Thursday, May 25, 2017

The Vision Of The Anointed


The people in power need a reason why they are in charge. It used to be birth. The nobility were elevated over the rest of society because of their superior breeding, and they handed down authority from generation to generation. The US, at least in theory, is a meritocracy. Our elites weren’t born into their positions. They earned them. They went to better schools where they learned more about the latest advancements in human knowledge, giving them the wisdom needed to rule the country, if not the world. That’s what most people in Washington D.C. believe, regardless of political party. In The Vision of the Anointed, Thomas Sowell paints a disturbing picture of how that mentality has impacted our society, and what it means for the future.

The US government has gotten steadily more powerful over the last century, and it’s hard to see that dynamic changing anytime soon. At this point, it doesn’t matter all that much which politicians are placed at the top. They are the tip of the iceberg, the visible part of an imperial bureaucracy whose tentacles stretch far beyond our own borders. What Barack Obama and Donald Trump have found out, to varying degrees, is that the tail wags the dog in D.C these days. That’s why there’s such a continuity of policy between the last few presidents, despite how differently they were sold to voters. If there’s a common thread running through most public policy, it’s increasing the importance of decision-makers in the federal bureaucracy over everyone else.

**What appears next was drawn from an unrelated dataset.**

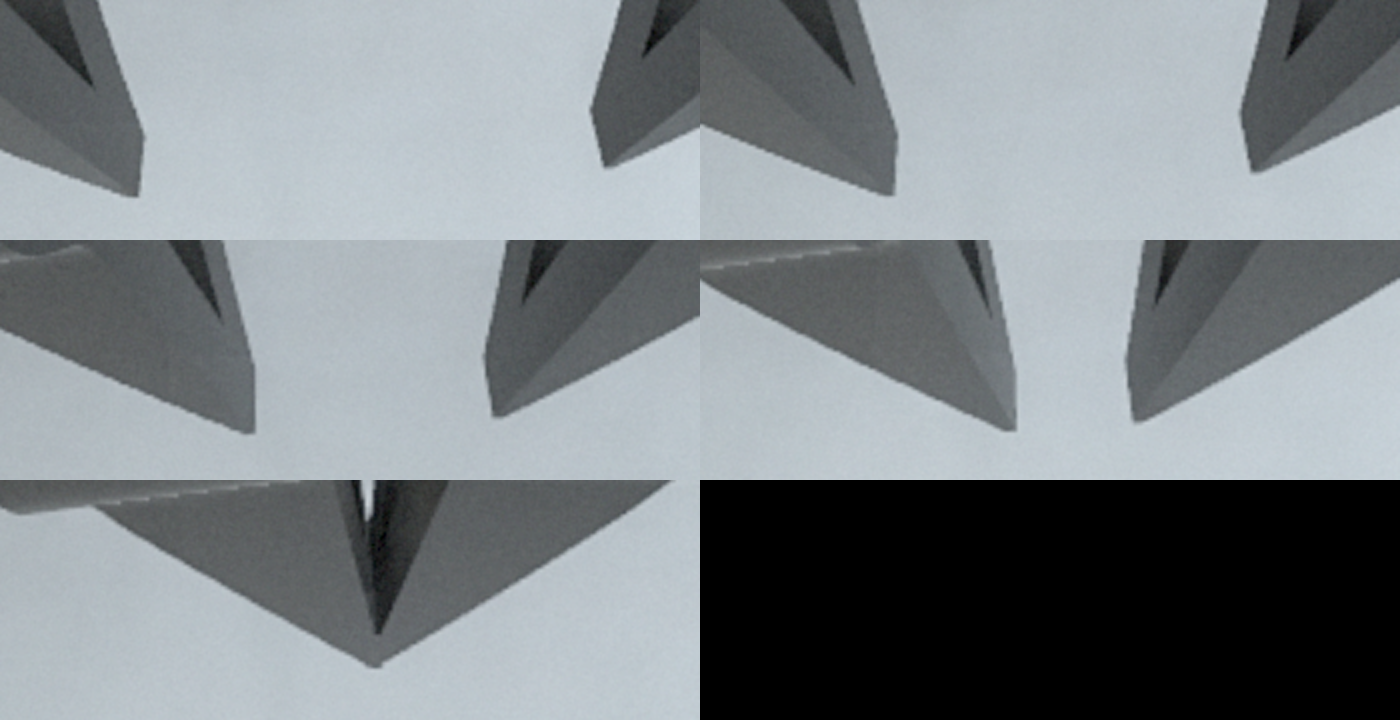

Justifying that power is easy when you believe the people wielding it are wiser, more knowledgeable and more virtuous than the unwashed masses. Eight of the nine current Supreme Court Justices went to either Harvard or Yale Law. The ninth went to Columbia. The tools to educate yourself have never been more accessible in human history, yet the pathways to the top are narrowing. While the internet and social media connect people from every corner of the globe, they also allows them to build echo chambers of like-minded people where they never have to listen to those who disagree with them. During the height of conservative opposition to Obama, liberal thinkers accused their opponents of “epistemic closure”, meaning they had created a belief system that didn’t have the capacity to acknowledge outside criticism. Of course, it’s a charge that can just as easily be turned back on the ones making it.

Political debate has become a stage where people try to prove their moral superiority. My favorite example from the book is the criticism of the Mercator projection, the world map most people used in school. It exaggerates the size of land masses near the top and bottom of the globe, making Greenland look nearly as big as Africa. It didn’t become controversial until modern times, when people criticized it for a Eurocentric approach that minimized the relative size of countries along the Equator. However, the reason those distortions exist is because the projection keeps latitude and longitude lines straight to make navigation easier. Practicality, not prejudice, is why it became popular. No mapmaker can represent every part of the globe accurately because they are trying to fit a 3-dimensional object on a 2-dimensional space.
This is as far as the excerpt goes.